On the 9th September 2019, the Speaker of the British House of Commons, John Bercow, challenged Boris Johnson’s Conservative Government on its prorogation (temporary suspension) of Parliament. The Government’s action was not, Bercow contended, a ‘normal prorogation’ at all:
I will play my part! This is not, however, a normal prorogation. It is not typical, it is not standard, it is one of the longest for a decade and it represents not just in the minds of many colleagues, but a large number of people outside, an act of executive fiat. (House of Commons, 2019b: 646)

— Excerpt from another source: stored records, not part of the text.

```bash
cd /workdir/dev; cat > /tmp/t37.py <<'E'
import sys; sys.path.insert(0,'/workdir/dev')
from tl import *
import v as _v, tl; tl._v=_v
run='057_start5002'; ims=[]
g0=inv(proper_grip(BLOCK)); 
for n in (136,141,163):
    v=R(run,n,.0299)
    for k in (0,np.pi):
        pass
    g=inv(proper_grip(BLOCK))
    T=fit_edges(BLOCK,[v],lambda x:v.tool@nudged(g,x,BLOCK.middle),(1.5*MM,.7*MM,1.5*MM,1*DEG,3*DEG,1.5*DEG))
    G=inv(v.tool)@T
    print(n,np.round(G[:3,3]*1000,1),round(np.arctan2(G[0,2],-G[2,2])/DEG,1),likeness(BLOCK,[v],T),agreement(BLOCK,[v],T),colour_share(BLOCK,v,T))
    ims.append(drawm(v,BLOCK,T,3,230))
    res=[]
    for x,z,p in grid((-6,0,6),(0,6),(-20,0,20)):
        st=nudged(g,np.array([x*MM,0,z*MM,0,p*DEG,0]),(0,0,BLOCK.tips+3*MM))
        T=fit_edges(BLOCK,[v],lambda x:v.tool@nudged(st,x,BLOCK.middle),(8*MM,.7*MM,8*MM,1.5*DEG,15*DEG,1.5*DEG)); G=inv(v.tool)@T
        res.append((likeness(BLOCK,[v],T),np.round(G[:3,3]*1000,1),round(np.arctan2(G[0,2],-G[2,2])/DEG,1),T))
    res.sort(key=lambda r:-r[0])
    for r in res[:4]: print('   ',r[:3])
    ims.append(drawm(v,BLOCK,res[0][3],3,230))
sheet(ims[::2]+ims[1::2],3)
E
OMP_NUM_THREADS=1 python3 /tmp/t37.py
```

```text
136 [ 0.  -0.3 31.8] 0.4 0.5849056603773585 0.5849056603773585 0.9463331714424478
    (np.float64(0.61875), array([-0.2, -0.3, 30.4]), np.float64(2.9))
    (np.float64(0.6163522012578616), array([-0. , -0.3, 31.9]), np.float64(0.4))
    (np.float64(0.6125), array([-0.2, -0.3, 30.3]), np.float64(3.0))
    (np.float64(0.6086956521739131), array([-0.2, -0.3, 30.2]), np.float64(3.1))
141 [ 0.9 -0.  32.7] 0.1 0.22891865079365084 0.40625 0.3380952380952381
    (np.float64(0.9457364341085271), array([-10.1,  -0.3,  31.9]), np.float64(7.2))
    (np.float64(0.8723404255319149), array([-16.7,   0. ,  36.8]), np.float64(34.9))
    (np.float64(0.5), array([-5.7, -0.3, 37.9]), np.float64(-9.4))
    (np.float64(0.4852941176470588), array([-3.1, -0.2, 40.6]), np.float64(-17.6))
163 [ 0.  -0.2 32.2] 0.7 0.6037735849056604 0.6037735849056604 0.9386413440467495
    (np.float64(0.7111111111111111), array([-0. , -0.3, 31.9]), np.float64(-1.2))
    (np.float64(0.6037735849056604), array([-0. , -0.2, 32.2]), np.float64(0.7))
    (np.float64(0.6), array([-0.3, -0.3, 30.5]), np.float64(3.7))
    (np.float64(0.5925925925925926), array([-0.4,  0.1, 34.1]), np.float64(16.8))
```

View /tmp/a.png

The debate about prorogation, which led to a ruling by the Supreme Court that the prorogation was, in fact, unconstitutional, just one of an extraordinary sequence of events that followed the United Kingdom European Union (‘Brexit’) referendum of 2016. Prorogation referred, for a brief time, not just to a little-known parliamentary procedure; it had become what Marres (2007) would term ‘an issue’ that animated controversy. The form of this controversy is familiar enough to STS scholars. For the Government, prorogation was merely a technical device, part of the black-boxed machinery of Parliament that the Government could utilize as required as it sought to manage its business. In contrast, according to the opposition, including many members of the Conservative Party, the Government had turned prorogation into a tactical political device that was being used illegitimately to prevent MPs from scrutinizing its position on Brexit, including the possibility that its actions could lead to a ‘no-deal’ withdrawal from the European Union on October 31st of that year. The controversial status of prorogation was further complicated by the question of what Johnson had earlier told the Queen when he requested that she formally grant prorogation – given that it is conventional that a Prime Minister’s conversations with the monarch are confidential. Had the Prime Minister dragged the Queen, who was expected to be a merely titular sovereign and above politics, down into the murky world of parliamentary politics in action?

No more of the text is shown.